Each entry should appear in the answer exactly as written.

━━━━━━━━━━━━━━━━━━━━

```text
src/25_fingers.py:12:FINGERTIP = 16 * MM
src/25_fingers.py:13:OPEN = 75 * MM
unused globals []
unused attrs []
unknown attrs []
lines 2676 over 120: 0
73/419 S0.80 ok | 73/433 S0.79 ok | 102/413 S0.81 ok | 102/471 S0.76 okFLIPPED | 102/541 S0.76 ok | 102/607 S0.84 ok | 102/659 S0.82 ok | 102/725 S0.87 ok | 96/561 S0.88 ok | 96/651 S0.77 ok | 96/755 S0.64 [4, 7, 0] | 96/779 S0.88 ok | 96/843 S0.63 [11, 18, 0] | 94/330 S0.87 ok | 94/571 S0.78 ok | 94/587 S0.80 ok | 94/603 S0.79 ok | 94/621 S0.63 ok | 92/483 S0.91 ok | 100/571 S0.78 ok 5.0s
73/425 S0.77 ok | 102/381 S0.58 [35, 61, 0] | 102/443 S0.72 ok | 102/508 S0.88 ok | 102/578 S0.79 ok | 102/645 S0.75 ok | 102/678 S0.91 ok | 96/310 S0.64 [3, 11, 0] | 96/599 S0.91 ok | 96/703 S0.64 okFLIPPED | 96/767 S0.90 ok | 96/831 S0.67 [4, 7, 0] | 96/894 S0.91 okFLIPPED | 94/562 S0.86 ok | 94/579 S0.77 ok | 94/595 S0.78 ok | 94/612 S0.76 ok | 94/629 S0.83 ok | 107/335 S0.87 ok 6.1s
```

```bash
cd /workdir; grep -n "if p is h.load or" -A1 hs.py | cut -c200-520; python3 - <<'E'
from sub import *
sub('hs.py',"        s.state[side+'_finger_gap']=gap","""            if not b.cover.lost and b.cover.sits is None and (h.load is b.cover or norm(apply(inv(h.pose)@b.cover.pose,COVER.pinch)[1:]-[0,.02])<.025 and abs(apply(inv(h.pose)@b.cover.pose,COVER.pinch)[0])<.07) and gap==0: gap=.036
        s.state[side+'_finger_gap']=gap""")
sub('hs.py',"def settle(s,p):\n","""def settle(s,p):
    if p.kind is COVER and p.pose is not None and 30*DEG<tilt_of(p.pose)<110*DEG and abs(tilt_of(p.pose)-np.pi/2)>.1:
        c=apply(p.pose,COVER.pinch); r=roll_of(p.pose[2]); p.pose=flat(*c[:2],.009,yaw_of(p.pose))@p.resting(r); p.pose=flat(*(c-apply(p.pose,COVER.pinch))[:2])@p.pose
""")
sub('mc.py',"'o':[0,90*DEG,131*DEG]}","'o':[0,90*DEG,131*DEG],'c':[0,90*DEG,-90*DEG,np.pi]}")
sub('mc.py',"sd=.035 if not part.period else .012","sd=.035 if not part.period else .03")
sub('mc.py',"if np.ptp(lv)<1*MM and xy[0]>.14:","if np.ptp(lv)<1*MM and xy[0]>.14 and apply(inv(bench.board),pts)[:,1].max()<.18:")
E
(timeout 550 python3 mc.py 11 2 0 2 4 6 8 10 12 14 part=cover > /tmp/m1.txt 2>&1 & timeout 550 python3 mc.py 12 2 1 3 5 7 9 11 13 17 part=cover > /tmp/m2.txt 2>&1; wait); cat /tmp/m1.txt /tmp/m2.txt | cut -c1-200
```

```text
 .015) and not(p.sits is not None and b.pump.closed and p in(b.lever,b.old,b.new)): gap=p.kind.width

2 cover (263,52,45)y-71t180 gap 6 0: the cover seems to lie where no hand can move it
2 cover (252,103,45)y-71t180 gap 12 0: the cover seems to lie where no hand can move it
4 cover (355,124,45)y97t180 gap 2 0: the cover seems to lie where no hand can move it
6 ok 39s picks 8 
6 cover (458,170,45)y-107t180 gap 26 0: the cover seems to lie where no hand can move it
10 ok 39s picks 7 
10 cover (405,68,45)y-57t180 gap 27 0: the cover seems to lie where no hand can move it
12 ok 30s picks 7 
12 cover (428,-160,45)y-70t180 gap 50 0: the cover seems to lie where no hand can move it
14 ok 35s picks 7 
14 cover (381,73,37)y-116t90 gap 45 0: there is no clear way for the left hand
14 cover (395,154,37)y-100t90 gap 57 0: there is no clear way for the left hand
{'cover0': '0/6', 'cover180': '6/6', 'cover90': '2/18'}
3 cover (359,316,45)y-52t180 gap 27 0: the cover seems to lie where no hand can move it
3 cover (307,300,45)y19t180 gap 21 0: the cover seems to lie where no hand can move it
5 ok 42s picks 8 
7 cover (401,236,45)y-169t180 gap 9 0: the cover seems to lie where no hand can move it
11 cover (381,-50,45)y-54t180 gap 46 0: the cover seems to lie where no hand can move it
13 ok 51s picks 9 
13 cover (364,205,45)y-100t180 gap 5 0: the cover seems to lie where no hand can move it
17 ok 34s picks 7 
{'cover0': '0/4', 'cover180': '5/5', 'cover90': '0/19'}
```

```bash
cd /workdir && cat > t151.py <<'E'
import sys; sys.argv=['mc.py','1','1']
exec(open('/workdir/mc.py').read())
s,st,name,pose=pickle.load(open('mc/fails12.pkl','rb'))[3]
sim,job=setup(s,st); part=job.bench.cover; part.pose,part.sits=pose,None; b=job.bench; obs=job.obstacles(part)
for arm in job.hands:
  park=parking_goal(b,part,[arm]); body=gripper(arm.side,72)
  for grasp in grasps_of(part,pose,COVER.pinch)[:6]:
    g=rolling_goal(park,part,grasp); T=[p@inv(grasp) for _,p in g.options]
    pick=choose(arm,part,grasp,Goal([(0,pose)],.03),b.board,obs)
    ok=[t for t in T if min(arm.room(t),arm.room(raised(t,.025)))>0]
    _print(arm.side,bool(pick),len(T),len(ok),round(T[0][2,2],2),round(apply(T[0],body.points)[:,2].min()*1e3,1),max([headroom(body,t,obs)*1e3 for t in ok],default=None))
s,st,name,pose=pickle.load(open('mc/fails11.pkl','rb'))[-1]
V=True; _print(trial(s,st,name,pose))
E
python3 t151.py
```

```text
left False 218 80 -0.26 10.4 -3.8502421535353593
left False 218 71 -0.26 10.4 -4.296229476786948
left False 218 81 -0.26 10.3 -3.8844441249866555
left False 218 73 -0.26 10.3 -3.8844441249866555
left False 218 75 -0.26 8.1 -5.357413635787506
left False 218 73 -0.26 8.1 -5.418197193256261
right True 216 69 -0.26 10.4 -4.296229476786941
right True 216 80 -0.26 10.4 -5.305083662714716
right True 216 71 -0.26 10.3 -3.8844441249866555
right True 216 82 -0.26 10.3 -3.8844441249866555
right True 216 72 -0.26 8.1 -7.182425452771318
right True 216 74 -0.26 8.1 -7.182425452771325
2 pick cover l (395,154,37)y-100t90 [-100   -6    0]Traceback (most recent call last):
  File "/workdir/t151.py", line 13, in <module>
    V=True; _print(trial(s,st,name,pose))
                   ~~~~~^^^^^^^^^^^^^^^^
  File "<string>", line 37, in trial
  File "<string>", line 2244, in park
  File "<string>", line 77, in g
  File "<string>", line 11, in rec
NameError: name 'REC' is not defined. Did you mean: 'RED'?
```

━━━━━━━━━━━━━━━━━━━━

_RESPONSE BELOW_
```text
src/25_fingers.py:12:FINGERTIP = 16 * MM
src/25_fingers.py:13:OPEN = 75 * MM
unused globals []
unused attrs []
unknown attrs []
lines 2676 over 120: 0
73/419 S0.80 ok | 73/433 S0.79 ok | 102/413 S0.81 ok | 102/471 S0.76 okFLIPPED | 102/541 S0.76 ok | 102/607 S0.84 ok | 102/659 S0.82 ok | 102/725 S0.87 ok | 96/561 S0.88 ok | 96/651 S0.77 ok | 96/755 S0.64 [4, 7, 0] | 96/779 S0.88 ok | 96/843 S0.63 [11, 18, 0] | 94/330 S0.87 ok | 94/571 S0.78 ok | 94/587 S0.80 ok | 94/603 S0.79 ok | 94/621 S0.63 ok | 92/483 S0.91 ok | 100/571 S0.78 ok 5.0s
73/425 S0.77 ok | 102/381 S0.58 [35, 61, 0] | 102/443 S0.72 ok | 102/508 S0.88 ok | 102/578 S0.79 ok | 102/645 S0.75 ok | 102/678 S0.91 ok | 96/310 S0.64 [3, 11, 0] | 96/599 S0.91 ok | 96/703 S0.64 okFLIPPED | 96/767 S0.90 ok | 96/831 S0.67 [4, 7, 0] | 96/894 S0.91 okFLIPPED | 94/562 S0.86 ok | 94/579 S0.77 ok | 94/595 S0.78 ok | 94/612 S0.76 ok | 94/629 S0.83 ok | 107/335 S0.87 ok 6.1s
```

```bash
cd /workdir; grep -n "if p is h.load or" -A1 hs.py | cut -c200-520; python3 - <<'E'
from sub import *
sub('hs.py',"        s.state[side+'_finger_gap']=gap","""            if not b.cover.lost and b.cover.sits is None and (h.load is b.cover or norm(apply(inv(h.pose)@b.cover.pose,COVER.pinch)[1:]-[0,.02])<.025 and abs(apply(inv(h.pose)@b.cover.pose,COVER.pinch)[0])<.07) and gap==0: gap=.036
        s.state[side+'_finger_gap']=gap""")
sub('hs.py',"def settle(s,p):\n","""def settle(s,p):
    if p.kind is COVER and p.pose is not None and 30*DEG<tilt_of(p.pose)<110*DEG and abs(tilt_of(p.pose)-np.pi/2)>.1:
        c=apply(p.pose,COVER.pinch); r=roll_of(p.pose[2]); p.pose=flat(*c[:2],.009,yaw_of(p.pose))@p.resting(r); p.pose=flat(*(c-apply(p.pose,COVER.pinch))[:2])@p.pose
""")
sub('mc.py',"'o':[0,90*DEG,131*DEG]}","'o':[0,90*DEG,131*DEG],'c':[0,90*DEG,-90*DEG,np.pi]}")
sub('mc.py',"sd=.035 if not part.period else .012","sd=.035 if not part.period else .03")
sub('mc.py',"if np.ptp(lv)<1*MM and xy[0]>.14:","if np.ptp(lv)<1*MM and xy[0]>.14 and apply(inv(bench.board),pts)[:,1].max()<.18:")
E
(timeout 550 python3 mc.py 11 2 0 2 4 6 8 10 12 14 part=cover > /tmp/m1.txt 2>&1 & timeout 550 python3 mc.py 12 2 1 3 5 7 9 11 13 17 part=cover > /tmp/m2.txt 2>&1; wait); cat /tmp/m1.txt /tmp/m2.txt | cut -c1-200
```

```text
 .015) and not(p.sits is not None and b.pump.closed and p in(b.lever,b.old,b.new)): gap=p.kind.width

2 cover (263,52,45)y-71t180 gap 6 0: the cover seems to lie where no hand can move it
2 cover (252,103,45)y-71t180 gap 12 0: the cover seems to lie where no hand can move it
4 cover (355,124,45)y97t180 gap 2 0: the cover seems to lie where no hand can move it
6 ok 39s picks 8 
6 cover (458,170,45)y-107t180 gap 26 0: the cover seems to lie where no hand can move it
10 ok 39s picks 7 
10 cover (405,68,45)y-57t180 gap 27 0: the cover seems to lie where no hand can move it
12 ok 30s picks 7 
12 cover (428,-160,45)y-70t180 gap 50 0: the cover seems to lie where no hand can move it
14 ok 35s picks 7 
14 cover (381,73,37)y-116t90 gap 45 0: there is no clear way for the left hand
14 cover (395,154,37)y-100t90 gap 57 0: there is no clear way for the left hand
{'cover0': '0/6', 'cover180': '6/6', 'cover90': '2/18'}
3 cover (359,316,45)y-52t180 gap 27 0: the cover seems to lie where no hand can move it
3 cover (307,300,45)y19t180 gap 21 0: the cover seems to lie where no hand can move it
5 ok 42s picks 8 
7 cover (401,236,45)y-169t180 gap 9 0: the cover seems to lie where no hand can move it
11 cover (381,-50,45)y-54t180 gap 46 0: the cover seems to lie where no hand can move it
13 ok 51s picks 9 
13 cover (364,205,45)y-100t180 gap 5 0: the cover seems to lie where no hand can move it
17 ok 34s picks 7 
{'cover0': '0/4', 'cover180': '5/5', 'cover90': '0/19'}
```

```bash
cd /workdir && cat > t151.py <<'E'
import sys; sys.argv=['mc.py','1','1']
exec(open('/workdir/mc.py').read())
s,st,name,pose=pickle.load(open('mc/fails12.pkl','rb'))[3]
sim,job=setup(s,st); part=job.bench.cover; part.pose,part.sits=pose,None; b=job.bench; obs=job.obstacles(part)
for arm in job.hands:
  park=parking_goal(b,part,[arm]); body=gripper(arm.side,72)
  for grasp in grasps_of(part,pose,COVER.pinch)[:6]:
    g=rolling_goal(park,part,grasp); T=[p@inv(grasp) for _,p in g.options]
    pick=choose(arm,part,grasp,Goal([(0,pose)],.03),b.board,obs)
    ok=[t for t in T if min(arm.room(t),arm.room(raised(t,.025)))>0]
    _print(arm.side,bool(pick),len(T),len(ok),round(T[0][2,2],2),round(apply(T[0],body.points)[:,2].min()*1e3,1),max([headroom(body,t,obs)*1e3 for t in ok],default=None))
s,st,name,pose=pickle.load(open('mc/fails11.pkl','rb'))[-1]
V=True; _print(trial(s,st,name,pose))
E
python3 t151.py
```

```text
left False 218 80 -0.26 10.4 -3.8502421535353593
left False 218 71 -0.26 10.4 -4.296229476786948
left False 218 81 -0.26 10.3 -3.8844441249866555
left False 218 73 -0.26 10.3 -3.8844441249866555
left False 218 75 -0.26 8.1 -5.357413635787506
left False 218 73 -0.26 8.1 -5.418197193256261
right True 216 69 -0.26 10.4 -4.296229476786941
right True 216 80 -0.26 10.4 -5.305083662714716
right True 216 71 -0.26 10.3 -3.8844441249866555
right True 216 82 -0.26 10.3 -3.8844441249866555
right True 216 72 -0.26 8.1 -7.182425452771318
right True 216 74 -0.26 8.1 -7.182425452771325
2 pick cover l (395,154,37)y-100t90 [-100   -6    0]Traceback (most recent call last):
  File "/workdir/t151.py", line 13, in <module>
    V=True; _print(trial(s,st,name,pose))
                   ~~~~~^^^^^^^^^^^^^^^^
  File "<string>", line 37, in trial
  File "<string>", line 2244, in park
  File "<string>", line 77, in g
  File "<string>", line 11, in rec
NameError: name 'REC' is not defined. Did you mean: 'RED'?
```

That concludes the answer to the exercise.